Save Me the Plums
Ruth Reichl
2019, 288 pages
Nonfiction
Ruth Reichl was a restaurant reviewer for the Los Angeles Times and The New York Times and an author. She knew nothing about running a magazine. So she was floored when Condé Nast asked if she would like to be editor in chief of Gourmet magazine.
Ruth’s love affair with Gourmet started when she was 8 years old and she visited a used book shop with her father. On the floor were some old Gourmet magazines, and one had a story in it about eating lobster in Maine.
“A story called ‘Night of Lobster’ caught my eye, and as I began to read, the walls faded, the shop around me vanishing until I was sprawled on the sands of a small island off the coast of Maine. The tide was coming in, water tickling my feet as it crept across the beach.
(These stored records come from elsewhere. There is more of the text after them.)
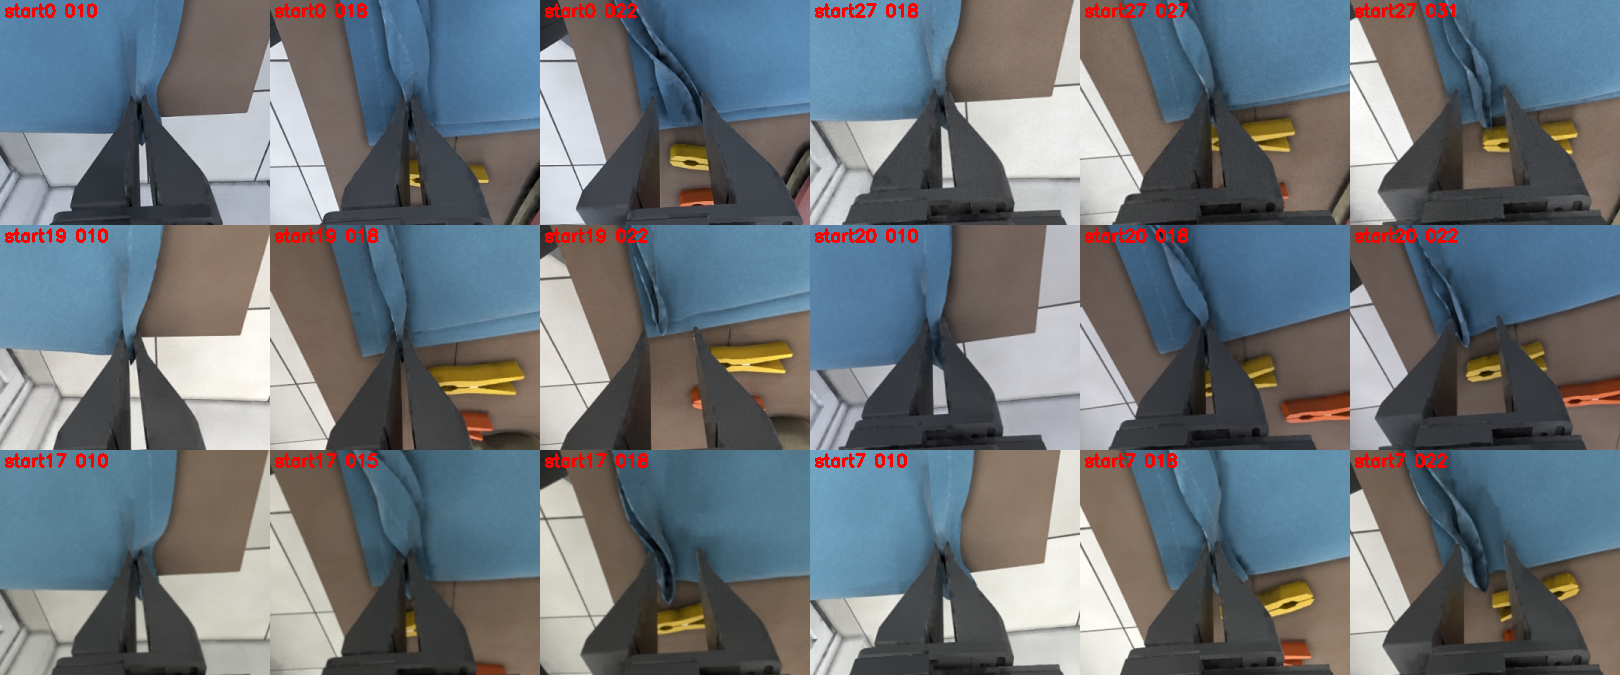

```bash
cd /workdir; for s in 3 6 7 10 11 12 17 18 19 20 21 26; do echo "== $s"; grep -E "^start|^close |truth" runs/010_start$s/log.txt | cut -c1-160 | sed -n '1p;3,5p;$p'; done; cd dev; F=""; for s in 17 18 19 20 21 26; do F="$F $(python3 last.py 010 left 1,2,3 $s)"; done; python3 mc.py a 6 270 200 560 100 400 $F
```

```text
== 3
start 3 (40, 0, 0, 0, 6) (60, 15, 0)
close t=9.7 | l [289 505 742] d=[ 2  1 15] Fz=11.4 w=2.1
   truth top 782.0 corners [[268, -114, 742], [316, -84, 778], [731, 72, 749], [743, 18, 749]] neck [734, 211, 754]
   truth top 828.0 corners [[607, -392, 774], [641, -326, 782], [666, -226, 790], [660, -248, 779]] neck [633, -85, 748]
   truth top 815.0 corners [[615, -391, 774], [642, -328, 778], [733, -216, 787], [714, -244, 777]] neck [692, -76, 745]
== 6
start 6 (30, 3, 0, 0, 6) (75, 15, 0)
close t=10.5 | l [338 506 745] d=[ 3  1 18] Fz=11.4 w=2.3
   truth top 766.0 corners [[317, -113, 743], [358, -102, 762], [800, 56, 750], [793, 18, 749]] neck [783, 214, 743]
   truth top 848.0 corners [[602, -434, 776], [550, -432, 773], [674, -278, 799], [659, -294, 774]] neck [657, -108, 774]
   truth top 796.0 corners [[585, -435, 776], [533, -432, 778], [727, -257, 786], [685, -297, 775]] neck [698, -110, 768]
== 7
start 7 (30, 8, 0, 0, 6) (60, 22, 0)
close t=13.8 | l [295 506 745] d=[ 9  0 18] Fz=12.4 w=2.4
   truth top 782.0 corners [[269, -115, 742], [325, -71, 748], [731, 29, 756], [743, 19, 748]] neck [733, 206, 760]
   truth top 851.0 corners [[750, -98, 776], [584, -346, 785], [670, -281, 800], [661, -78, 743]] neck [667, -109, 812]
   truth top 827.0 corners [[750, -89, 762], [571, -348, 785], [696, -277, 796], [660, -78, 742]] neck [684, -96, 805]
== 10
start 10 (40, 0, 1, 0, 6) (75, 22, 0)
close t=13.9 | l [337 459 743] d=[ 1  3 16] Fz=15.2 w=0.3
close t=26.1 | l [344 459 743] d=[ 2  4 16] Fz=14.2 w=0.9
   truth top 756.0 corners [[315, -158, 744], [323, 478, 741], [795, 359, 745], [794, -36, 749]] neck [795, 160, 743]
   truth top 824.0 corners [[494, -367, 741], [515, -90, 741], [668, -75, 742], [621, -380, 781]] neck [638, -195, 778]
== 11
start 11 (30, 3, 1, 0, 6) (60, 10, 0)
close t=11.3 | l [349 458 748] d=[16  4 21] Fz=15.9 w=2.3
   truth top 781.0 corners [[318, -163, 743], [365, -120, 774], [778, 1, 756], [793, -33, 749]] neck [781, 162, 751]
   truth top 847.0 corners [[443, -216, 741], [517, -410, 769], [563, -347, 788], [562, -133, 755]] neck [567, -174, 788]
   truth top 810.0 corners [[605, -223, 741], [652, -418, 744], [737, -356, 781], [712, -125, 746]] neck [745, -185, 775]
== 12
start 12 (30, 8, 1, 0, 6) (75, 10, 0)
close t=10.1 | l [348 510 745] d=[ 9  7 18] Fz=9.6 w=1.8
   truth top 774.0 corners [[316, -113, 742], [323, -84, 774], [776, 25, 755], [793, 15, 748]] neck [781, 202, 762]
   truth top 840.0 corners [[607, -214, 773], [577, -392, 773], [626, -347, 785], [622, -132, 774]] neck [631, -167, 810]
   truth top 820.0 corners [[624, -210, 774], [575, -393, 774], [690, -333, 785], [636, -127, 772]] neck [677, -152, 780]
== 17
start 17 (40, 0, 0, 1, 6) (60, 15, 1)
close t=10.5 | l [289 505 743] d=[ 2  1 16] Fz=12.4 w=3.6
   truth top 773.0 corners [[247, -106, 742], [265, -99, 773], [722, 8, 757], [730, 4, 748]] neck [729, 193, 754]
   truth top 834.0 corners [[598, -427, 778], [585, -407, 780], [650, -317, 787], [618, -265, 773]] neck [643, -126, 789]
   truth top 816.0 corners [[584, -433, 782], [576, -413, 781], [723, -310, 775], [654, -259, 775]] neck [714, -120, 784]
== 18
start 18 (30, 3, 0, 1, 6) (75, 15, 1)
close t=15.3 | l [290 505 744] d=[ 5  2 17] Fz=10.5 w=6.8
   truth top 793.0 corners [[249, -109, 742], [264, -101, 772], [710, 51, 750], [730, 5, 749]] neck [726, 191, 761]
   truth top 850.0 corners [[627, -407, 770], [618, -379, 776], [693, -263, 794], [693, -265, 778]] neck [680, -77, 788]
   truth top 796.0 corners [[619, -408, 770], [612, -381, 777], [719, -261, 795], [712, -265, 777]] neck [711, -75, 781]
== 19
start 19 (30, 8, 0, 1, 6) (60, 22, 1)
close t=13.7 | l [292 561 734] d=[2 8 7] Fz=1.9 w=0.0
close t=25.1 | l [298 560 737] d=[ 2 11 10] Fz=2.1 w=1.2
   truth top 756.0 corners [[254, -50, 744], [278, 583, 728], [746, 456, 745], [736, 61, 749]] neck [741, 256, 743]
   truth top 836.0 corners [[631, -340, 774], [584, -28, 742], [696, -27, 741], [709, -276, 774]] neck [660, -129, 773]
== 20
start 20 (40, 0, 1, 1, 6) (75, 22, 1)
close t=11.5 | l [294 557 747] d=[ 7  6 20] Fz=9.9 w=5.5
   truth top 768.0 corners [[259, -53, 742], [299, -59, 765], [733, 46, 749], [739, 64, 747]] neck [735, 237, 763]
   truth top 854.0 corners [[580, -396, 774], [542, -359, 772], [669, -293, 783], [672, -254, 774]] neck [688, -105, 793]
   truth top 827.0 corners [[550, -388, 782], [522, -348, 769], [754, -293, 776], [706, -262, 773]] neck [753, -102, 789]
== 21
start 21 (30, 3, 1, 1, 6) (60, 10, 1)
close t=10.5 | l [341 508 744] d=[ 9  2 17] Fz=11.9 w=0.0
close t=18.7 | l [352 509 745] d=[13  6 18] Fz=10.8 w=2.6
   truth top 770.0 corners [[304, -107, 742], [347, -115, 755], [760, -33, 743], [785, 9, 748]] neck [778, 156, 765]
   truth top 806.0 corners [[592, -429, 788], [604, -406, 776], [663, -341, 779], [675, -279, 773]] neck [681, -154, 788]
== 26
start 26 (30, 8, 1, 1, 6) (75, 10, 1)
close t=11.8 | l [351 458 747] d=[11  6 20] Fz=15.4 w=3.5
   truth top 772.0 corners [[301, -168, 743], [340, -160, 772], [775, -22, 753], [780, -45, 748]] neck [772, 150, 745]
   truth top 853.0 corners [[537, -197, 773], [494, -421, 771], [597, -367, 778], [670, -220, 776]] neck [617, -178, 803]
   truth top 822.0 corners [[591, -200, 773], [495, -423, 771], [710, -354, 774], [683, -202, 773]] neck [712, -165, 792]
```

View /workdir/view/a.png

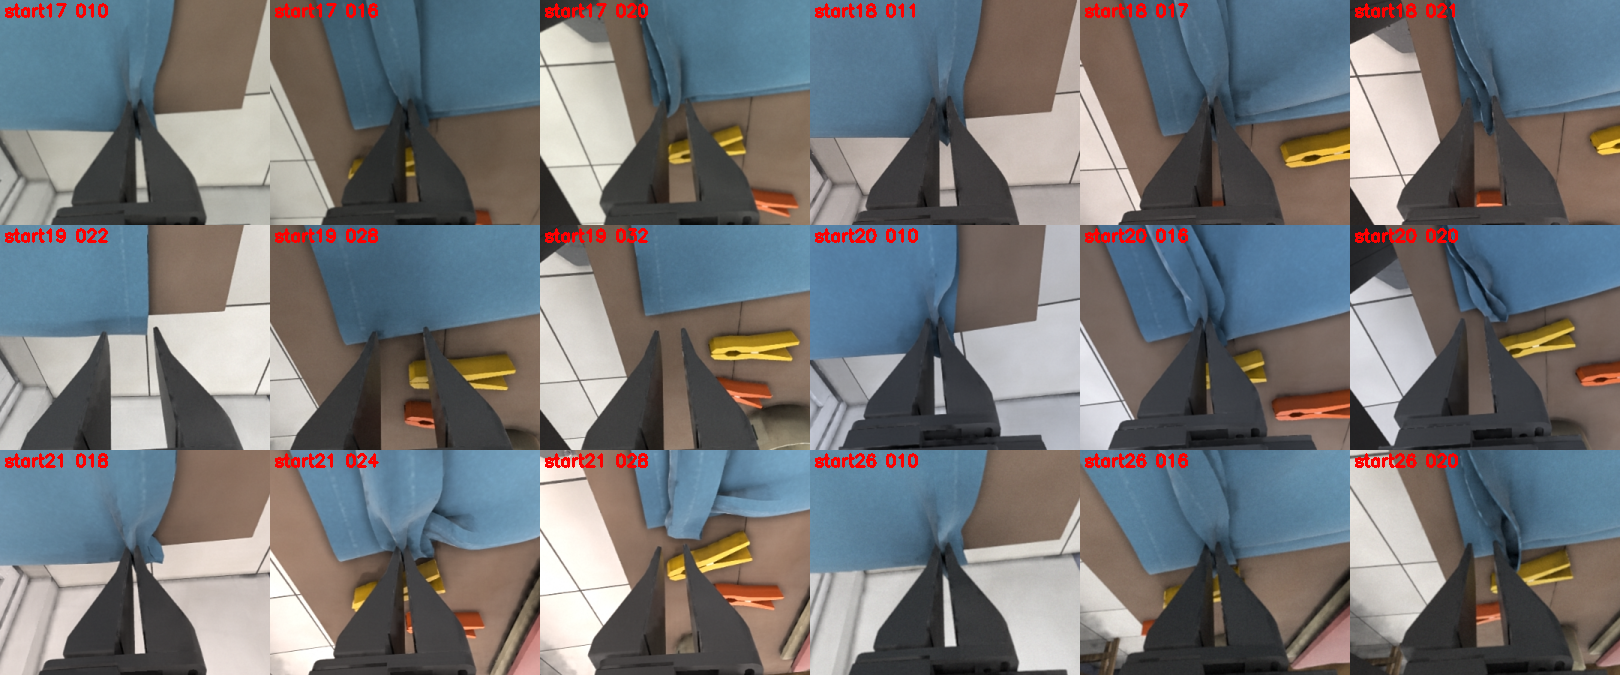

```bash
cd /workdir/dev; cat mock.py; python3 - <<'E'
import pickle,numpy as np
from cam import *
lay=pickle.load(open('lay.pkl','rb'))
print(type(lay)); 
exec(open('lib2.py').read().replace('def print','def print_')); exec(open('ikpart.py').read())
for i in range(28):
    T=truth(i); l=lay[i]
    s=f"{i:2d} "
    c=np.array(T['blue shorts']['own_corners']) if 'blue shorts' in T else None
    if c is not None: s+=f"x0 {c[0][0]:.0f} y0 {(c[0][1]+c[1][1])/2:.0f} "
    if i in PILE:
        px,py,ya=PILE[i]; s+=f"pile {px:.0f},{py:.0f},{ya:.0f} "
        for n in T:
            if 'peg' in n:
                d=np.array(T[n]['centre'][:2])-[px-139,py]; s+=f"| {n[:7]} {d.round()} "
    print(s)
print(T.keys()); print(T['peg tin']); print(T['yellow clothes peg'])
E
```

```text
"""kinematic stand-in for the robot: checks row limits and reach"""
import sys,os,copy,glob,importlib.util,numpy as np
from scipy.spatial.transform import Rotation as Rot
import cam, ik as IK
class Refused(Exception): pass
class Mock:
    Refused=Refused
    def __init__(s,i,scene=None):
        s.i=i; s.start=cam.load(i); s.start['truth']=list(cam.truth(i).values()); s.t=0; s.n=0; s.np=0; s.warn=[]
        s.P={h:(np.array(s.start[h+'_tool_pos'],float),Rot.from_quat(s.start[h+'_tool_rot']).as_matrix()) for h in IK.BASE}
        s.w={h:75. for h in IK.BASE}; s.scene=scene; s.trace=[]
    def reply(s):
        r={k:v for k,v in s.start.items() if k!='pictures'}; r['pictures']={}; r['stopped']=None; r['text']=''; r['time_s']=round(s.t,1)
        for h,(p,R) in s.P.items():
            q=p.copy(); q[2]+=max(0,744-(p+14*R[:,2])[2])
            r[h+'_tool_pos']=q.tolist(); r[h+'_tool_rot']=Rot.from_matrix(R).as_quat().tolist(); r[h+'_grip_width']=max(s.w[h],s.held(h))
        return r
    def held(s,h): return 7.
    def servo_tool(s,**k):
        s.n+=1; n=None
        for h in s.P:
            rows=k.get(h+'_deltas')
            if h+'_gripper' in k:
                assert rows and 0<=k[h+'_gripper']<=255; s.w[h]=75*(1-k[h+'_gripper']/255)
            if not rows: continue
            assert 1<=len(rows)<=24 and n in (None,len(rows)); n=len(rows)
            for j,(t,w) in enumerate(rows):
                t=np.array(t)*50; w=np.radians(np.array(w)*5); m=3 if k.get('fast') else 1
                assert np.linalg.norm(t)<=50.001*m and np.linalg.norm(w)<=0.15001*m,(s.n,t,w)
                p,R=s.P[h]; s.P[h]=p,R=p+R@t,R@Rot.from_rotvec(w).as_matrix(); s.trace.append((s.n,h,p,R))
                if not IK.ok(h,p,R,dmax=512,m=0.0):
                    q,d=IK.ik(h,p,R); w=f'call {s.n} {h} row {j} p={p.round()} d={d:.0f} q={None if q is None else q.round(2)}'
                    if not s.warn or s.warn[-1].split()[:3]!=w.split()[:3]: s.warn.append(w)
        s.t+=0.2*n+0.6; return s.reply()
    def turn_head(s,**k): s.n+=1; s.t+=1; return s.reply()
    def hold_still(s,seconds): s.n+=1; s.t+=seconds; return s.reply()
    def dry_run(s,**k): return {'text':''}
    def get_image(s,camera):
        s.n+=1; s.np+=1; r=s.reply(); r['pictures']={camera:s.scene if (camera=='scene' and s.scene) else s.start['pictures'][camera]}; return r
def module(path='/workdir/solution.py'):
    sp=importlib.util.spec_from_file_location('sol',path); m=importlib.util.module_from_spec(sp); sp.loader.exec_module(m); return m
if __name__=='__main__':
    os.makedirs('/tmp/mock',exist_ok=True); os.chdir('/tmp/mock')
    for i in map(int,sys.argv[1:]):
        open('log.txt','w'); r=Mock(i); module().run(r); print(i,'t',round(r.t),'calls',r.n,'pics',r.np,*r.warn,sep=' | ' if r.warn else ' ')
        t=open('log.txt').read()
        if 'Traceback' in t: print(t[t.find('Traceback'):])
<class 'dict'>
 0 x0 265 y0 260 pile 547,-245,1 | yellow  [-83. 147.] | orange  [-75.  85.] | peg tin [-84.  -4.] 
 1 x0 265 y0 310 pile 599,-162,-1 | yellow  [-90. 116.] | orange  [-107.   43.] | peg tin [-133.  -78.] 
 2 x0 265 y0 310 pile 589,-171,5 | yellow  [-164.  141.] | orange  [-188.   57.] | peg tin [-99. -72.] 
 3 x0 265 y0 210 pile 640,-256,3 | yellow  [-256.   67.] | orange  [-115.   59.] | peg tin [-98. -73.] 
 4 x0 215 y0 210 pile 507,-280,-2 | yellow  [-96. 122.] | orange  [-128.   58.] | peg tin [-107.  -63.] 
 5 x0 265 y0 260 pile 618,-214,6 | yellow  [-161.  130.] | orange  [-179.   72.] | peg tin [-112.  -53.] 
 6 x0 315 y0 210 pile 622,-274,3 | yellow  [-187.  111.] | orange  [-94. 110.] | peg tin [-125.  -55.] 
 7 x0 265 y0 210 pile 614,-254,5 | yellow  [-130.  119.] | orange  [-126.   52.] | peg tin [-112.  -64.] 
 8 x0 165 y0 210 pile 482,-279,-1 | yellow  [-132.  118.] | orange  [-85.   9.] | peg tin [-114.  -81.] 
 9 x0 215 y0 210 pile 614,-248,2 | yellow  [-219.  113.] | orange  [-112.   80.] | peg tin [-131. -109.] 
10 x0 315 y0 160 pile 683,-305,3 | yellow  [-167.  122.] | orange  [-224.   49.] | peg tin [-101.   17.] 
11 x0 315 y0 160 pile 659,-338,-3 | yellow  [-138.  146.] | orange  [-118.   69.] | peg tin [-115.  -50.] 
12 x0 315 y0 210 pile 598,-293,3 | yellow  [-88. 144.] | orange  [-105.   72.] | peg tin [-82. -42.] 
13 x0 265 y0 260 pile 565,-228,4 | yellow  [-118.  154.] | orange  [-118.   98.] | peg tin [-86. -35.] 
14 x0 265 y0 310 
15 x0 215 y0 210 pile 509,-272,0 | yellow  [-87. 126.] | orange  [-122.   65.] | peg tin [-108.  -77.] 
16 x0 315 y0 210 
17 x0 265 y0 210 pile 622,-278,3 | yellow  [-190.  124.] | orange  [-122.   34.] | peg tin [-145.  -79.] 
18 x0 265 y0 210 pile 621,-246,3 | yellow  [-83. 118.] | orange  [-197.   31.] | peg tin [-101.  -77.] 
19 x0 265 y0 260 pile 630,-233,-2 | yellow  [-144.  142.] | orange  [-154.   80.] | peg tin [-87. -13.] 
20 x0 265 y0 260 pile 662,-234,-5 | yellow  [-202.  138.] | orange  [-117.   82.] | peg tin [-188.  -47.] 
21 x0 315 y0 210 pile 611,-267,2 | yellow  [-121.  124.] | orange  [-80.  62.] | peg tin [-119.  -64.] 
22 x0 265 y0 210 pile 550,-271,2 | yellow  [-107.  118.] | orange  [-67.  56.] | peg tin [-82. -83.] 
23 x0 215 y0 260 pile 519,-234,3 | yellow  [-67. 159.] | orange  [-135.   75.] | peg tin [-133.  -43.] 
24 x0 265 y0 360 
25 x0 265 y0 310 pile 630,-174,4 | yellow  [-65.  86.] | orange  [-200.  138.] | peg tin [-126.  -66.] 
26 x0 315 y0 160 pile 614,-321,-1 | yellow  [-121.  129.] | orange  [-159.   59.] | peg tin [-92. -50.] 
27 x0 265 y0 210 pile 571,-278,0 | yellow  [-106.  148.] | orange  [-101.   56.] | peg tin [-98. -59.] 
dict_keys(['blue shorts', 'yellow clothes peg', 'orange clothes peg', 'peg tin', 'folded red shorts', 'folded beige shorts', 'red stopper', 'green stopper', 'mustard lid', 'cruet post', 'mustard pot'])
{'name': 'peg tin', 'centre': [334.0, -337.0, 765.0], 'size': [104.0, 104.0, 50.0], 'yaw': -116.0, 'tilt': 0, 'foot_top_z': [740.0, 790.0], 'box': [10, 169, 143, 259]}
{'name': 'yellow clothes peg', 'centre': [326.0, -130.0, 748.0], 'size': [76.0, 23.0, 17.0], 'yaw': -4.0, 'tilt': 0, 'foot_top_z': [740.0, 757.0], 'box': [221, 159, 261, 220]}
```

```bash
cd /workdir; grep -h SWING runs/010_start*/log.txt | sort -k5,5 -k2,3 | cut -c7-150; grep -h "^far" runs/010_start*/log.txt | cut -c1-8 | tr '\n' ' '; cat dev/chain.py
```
It was deep night, the sky like velvet, spangled with stars.
“Much later I understood how lucky I was to have stumbled on that story. The author, Robert P. Tristram Coffin, was the poet laureate of Maine and a Pulitzer Prize winner with such an extraordinary gift for words that I could hear the hiss of a giant kettle and feel the bonfire burning as the flames leapt into the night. The fine spicy fragrance of lobster was so real to me that I reached for one, imagined tossing it from hand to hand until the shell was cool enough to crack. The meat was tender, briny, rich. Somewhere off in the distance a fish splashed, then swam silently away.”
She loved the magazine and learned to cook. But she never imagined that she would be the editor in chief of a magazine such as Gourmet, have staff, a clothing budget, a driver and a large salary. Ruth gets to know the staff, the chefs in the test kitchen, the publicists, artists, and photographers. It’s an unknown and ever-changing world, and Ruth struggles to understand its dynamics. Her goal is to create a magazine that cooks want to buy, read and try the recipes in it – recipes that are not too complicated, but still gourmet.
Ruth is a wonderful writer. She’s written cookbooks and memoirs. Some of my favorites are Tender at the Bone: Growing Up at the Table, and Sapphires and Garlic: The Secret Life of a Critic in Disguise. And her novel, Delicious!, is fantastic foodie fiction.